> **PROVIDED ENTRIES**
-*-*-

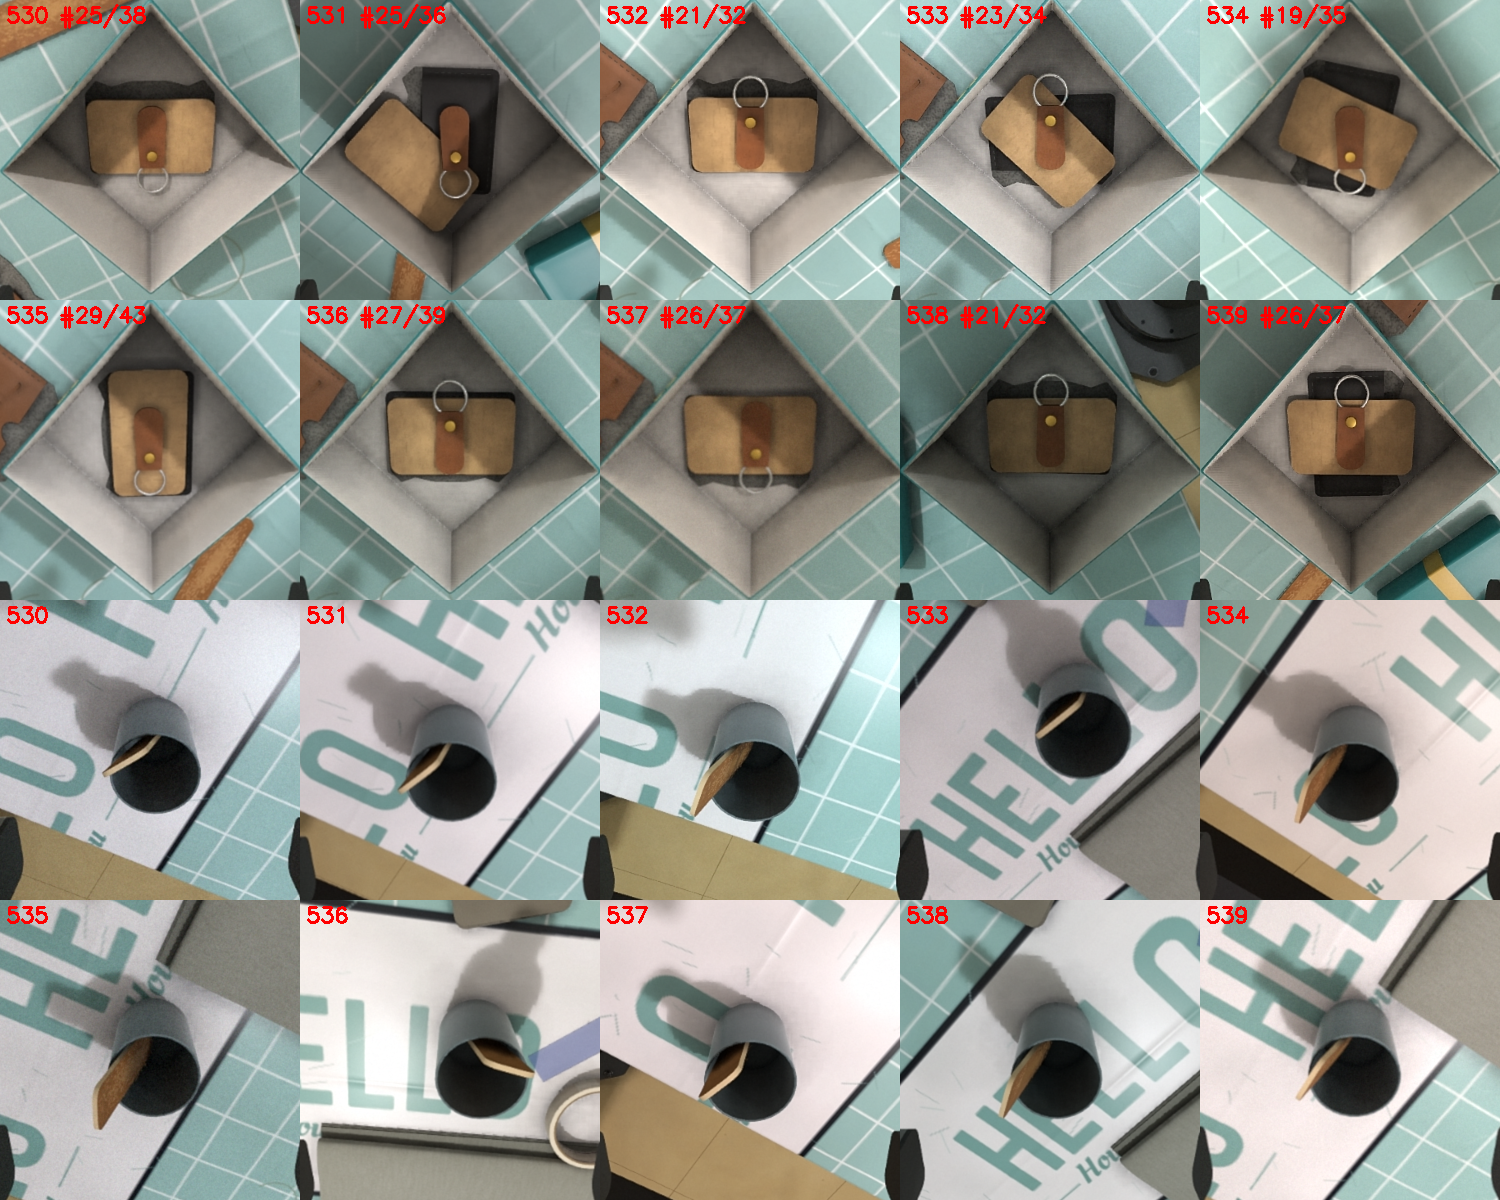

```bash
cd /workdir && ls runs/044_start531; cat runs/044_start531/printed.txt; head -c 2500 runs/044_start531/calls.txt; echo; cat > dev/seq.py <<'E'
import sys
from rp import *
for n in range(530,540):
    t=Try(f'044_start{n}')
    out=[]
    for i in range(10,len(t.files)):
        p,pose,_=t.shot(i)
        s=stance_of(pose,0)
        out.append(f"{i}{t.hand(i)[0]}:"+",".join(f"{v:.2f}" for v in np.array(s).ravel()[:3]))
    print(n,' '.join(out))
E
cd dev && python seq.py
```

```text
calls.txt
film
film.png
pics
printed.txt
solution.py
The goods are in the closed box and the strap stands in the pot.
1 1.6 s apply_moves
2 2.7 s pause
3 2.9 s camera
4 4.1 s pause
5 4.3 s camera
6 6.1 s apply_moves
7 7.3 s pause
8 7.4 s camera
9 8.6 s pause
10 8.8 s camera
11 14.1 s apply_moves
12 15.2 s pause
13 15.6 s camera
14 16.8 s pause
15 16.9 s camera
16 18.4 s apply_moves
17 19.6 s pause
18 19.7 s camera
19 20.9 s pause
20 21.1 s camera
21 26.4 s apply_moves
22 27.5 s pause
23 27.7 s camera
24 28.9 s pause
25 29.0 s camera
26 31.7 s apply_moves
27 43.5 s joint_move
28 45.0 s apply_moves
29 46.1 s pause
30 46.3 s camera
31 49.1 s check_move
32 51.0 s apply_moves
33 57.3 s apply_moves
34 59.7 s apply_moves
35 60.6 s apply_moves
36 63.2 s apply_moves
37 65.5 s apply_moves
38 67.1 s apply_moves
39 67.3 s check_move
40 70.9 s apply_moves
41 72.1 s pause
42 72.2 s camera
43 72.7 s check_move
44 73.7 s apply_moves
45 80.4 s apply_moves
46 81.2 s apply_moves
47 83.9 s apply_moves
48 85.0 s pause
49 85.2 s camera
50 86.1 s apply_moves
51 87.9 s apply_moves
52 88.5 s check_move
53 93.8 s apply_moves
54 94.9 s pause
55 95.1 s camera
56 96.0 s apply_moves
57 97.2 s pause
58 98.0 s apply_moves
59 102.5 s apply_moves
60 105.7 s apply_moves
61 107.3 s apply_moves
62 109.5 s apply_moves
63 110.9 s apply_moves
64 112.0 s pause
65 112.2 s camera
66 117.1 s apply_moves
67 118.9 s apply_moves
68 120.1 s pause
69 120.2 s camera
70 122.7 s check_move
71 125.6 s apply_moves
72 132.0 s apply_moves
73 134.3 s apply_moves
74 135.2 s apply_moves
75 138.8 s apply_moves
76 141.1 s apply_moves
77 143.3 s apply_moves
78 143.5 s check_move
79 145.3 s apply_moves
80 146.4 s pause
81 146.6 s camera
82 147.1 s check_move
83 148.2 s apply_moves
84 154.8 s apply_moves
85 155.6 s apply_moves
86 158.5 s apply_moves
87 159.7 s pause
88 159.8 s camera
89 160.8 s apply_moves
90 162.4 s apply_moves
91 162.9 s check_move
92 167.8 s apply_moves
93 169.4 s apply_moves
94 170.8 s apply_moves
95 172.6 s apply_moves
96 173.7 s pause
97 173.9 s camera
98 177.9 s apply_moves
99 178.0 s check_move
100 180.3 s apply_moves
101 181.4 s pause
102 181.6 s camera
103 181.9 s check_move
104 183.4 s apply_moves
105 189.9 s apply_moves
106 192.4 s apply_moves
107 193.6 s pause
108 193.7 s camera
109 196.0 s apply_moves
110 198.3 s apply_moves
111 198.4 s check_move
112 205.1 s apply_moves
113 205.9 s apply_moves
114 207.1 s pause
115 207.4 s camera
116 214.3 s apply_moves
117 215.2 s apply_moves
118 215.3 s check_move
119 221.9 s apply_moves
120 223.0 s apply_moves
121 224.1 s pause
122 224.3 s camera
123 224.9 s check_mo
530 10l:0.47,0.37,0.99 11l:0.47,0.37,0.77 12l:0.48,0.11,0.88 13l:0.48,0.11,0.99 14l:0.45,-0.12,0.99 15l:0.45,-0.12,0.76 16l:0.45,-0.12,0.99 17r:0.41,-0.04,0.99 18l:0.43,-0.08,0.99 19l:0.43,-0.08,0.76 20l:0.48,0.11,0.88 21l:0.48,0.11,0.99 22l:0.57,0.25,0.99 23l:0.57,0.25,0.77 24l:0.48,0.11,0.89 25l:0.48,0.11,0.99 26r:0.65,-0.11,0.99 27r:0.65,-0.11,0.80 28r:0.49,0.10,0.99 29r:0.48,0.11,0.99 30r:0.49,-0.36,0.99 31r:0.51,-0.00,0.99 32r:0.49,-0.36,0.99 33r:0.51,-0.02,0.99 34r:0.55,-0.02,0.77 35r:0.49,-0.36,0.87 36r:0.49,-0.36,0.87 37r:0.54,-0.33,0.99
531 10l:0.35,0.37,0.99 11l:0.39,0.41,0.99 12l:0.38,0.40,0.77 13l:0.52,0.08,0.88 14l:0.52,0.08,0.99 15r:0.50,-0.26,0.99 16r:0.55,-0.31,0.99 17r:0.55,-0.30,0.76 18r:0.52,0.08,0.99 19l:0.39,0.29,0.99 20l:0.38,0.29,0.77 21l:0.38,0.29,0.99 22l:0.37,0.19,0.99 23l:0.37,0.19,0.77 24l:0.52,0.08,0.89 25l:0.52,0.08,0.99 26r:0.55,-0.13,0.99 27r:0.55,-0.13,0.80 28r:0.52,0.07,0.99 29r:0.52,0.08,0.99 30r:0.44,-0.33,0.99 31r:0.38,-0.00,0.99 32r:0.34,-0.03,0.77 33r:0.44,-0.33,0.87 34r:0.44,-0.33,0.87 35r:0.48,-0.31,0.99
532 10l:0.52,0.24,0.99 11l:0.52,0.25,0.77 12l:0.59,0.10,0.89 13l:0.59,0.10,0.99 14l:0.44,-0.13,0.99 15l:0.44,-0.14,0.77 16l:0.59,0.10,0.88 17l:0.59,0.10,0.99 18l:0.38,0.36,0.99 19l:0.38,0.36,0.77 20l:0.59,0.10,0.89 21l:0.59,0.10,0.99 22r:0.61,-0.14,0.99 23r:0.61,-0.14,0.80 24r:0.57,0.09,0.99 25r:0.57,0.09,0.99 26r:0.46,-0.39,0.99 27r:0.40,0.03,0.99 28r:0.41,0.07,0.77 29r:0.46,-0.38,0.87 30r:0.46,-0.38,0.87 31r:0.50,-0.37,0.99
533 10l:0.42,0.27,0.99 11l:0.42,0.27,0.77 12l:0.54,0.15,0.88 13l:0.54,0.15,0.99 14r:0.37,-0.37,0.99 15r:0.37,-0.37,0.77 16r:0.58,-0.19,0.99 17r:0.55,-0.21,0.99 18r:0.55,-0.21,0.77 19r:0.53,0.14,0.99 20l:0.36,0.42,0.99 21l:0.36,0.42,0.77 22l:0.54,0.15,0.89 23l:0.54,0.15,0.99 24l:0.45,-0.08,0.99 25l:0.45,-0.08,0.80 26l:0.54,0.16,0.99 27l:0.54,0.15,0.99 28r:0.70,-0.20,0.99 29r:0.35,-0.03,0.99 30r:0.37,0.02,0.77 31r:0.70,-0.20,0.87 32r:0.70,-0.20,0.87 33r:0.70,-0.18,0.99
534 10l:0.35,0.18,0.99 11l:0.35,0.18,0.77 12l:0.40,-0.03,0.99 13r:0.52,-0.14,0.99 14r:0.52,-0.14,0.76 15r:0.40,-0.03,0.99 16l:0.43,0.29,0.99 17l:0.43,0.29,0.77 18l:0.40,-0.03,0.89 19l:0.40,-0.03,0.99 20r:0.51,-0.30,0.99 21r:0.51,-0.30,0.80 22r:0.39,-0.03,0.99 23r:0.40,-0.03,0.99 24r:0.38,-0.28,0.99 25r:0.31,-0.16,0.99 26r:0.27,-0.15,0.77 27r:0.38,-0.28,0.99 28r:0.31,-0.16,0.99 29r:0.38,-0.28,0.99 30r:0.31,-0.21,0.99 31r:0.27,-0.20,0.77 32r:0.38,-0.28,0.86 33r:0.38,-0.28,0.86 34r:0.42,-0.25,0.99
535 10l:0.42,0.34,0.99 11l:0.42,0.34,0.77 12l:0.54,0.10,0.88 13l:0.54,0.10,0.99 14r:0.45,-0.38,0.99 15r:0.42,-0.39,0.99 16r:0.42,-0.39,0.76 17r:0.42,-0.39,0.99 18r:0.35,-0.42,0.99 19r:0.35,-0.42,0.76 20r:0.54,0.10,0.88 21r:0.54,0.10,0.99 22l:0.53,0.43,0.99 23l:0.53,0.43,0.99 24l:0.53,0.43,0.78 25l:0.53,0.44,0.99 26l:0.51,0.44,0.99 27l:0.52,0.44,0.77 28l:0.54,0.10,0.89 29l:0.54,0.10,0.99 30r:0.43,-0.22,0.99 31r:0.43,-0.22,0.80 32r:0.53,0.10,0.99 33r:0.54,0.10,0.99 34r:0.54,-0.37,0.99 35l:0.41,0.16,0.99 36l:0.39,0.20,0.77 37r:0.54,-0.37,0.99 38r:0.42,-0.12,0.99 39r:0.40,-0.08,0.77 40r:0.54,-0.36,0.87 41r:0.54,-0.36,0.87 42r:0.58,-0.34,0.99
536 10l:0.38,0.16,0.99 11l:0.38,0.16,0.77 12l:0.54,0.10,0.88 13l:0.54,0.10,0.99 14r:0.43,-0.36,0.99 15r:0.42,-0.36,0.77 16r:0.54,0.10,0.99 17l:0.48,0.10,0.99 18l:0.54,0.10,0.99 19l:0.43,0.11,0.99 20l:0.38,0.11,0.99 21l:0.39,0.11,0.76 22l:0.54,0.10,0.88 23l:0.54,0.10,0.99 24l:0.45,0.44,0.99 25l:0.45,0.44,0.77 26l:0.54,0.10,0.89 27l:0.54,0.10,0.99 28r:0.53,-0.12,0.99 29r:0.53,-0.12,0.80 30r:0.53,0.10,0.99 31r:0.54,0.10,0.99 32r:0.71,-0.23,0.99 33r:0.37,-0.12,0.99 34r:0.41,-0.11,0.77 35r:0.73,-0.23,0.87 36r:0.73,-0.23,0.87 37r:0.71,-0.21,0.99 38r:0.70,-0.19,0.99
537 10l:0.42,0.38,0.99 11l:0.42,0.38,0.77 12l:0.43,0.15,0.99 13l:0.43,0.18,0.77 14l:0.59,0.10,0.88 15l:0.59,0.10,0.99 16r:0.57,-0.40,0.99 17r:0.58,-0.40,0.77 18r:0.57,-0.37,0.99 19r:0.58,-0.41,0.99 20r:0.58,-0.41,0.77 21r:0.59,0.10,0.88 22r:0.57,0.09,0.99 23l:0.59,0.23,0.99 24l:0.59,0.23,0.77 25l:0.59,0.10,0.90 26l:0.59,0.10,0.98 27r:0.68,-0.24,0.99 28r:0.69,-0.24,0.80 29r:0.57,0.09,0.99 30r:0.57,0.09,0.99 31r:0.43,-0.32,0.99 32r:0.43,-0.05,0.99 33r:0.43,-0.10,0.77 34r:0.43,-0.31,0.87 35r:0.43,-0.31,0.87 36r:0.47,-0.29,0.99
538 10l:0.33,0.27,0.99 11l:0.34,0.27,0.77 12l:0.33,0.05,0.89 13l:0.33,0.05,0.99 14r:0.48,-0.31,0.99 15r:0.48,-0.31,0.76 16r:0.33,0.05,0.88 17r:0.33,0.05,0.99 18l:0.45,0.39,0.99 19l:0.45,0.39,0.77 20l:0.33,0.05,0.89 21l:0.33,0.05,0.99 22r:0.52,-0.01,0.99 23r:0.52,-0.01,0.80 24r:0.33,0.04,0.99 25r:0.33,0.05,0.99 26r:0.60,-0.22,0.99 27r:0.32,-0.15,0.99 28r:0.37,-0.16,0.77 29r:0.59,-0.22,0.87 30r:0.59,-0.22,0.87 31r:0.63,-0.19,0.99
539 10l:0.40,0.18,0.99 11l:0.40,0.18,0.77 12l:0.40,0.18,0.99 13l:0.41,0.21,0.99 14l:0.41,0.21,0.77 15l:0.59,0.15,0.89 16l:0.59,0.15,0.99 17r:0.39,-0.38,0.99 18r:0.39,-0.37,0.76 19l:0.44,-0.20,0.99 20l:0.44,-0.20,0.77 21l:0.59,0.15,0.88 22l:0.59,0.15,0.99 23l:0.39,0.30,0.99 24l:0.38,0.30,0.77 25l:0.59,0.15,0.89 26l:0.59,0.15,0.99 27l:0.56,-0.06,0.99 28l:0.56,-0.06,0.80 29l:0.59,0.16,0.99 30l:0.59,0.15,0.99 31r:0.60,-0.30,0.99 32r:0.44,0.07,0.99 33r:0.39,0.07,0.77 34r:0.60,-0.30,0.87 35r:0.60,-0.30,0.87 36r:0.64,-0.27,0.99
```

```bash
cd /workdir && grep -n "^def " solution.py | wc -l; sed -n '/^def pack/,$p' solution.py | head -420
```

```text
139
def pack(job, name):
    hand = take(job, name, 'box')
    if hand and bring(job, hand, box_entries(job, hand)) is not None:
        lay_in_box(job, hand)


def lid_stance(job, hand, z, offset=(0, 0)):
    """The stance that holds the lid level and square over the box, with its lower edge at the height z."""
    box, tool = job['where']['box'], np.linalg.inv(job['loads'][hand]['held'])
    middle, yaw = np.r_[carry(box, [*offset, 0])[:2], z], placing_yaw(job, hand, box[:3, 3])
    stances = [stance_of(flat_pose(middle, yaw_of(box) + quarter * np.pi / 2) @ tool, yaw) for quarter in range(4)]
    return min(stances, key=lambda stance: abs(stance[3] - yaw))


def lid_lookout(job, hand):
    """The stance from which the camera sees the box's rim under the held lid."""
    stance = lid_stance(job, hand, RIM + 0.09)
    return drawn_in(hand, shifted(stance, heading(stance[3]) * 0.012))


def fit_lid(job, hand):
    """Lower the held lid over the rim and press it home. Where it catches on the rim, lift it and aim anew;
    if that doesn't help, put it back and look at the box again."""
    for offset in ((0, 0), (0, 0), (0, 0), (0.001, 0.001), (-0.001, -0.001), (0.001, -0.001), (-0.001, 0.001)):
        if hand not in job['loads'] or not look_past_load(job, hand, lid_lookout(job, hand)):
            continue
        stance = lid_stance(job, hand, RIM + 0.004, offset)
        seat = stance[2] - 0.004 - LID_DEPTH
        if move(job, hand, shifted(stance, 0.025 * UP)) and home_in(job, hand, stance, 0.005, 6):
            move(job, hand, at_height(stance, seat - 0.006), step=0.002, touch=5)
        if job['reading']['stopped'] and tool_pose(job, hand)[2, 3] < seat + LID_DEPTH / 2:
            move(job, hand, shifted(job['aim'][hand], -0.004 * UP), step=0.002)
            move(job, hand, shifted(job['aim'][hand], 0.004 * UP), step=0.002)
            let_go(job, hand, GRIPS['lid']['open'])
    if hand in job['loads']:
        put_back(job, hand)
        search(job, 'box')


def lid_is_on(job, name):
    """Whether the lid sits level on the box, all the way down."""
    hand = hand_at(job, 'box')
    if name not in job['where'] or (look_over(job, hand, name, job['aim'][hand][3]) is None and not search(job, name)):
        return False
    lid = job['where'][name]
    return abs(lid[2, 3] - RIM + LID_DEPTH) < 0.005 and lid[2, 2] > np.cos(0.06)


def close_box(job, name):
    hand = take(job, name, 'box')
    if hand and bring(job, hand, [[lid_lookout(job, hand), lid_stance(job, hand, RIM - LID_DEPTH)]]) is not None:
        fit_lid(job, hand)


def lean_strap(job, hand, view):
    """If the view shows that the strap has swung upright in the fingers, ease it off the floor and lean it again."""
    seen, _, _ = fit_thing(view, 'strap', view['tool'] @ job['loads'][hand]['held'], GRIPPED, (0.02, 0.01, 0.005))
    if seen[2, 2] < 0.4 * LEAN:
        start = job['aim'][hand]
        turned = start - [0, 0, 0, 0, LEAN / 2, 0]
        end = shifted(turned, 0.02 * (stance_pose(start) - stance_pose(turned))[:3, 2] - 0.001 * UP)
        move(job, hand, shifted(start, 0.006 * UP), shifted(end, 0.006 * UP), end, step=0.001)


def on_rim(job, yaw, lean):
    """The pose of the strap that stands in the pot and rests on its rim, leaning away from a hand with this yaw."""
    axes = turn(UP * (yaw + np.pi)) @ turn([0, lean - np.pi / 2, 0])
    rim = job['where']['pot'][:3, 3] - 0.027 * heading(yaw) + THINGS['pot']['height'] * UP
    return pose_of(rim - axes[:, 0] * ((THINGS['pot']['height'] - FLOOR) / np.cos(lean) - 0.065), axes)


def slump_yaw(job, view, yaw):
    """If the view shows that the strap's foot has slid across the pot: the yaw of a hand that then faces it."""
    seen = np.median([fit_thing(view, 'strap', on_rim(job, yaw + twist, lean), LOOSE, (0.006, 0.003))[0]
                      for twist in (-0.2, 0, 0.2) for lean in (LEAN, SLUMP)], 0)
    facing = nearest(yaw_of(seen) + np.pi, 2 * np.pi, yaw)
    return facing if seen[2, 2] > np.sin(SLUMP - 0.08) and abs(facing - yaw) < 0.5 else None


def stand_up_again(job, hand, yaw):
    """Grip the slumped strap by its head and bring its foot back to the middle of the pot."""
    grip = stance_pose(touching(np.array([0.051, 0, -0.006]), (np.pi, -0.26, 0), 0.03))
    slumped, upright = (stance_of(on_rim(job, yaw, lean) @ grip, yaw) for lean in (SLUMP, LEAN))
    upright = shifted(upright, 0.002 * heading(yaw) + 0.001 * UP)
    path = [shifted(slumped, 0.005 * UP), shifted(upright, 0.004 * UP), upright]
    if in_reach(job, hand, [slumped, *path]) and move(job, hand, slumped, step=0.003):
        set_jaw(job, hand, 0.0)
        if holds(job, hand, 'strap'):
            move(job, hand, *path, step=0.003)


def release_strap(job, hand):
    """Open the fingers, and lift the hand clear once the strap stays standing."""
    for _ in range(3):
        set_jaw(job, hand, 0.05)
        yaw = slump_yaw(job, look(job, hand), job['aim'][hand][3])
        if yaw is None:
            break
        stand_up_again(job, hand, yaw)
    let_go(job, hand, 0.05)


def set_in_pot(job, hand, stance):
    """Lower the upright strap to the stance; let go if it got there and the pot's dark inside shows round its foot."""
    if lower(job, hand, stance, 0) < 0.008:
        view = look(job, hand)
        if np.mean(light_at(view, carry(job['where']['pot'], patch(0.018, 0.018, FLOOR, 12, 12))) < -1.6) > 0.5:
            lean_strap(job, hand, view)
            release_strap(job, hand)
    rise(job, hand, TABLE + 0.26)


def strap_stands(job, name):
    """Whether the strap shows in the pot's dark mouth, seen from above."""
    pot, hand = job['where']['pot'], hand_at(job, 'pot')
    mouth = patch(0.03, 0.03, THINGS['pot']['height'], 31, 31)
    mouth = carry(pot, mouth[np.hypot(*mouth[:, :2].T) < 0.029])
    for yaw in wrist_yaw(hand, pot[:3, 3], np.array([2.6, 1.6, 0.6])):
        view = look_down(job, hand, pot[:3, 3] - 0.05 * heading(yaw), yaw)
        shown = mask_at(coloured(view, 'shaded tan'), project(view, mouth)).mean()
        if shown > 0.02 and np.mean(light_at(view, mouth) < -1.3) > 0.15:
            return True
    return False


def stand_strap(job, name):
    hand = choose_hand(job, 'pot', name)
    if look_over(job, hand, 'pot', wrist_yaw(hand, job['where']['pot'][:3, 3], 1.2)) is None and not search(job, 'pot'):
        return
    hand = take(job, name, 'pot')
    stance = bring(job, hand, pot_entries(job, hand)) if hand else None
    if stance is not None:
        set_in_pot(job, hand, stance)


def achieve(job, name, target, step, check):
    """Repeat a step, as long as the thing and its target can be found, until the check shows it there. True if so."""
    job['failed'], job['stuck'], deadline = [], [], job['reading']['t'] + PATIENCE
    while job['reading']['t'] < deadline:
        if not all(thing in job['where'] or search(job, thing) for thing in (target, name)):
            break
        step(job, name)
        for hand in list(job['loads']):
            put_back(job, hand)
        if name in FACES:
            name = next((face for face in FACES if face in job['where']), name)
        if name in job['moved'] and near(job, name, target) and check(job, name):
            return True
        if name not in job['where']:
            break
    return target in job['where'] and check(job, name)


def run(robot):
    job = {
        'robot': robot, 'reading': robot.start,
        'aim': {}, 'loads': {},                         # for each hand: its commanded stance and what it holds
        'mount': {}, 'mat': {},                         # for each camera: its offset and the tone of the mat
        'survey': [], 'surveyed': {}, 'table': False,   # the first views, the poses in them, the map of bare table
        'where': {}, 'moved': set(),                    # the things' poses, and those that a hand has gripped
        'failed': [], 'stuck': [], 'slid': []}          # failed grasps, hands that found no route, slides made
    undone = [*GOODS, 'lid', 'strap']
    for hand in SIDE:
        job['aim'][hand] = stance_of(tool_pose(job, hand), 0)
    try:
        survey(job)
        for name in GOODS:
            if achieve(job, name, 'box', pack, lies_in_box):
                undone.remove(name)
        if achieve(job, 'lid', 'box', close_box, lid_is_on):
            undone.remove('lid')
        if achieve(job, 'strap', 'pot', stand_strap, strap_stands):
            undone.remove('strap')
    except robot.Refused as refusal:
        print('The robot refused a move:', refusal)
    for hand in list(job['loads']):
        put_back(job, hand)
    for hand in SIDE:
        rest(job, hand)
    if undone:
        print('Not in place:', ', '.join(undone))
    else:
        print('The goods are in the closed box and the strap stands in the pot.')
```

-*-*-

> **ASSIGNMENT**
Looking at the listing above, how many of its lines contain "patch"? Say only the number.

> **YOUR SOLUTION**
2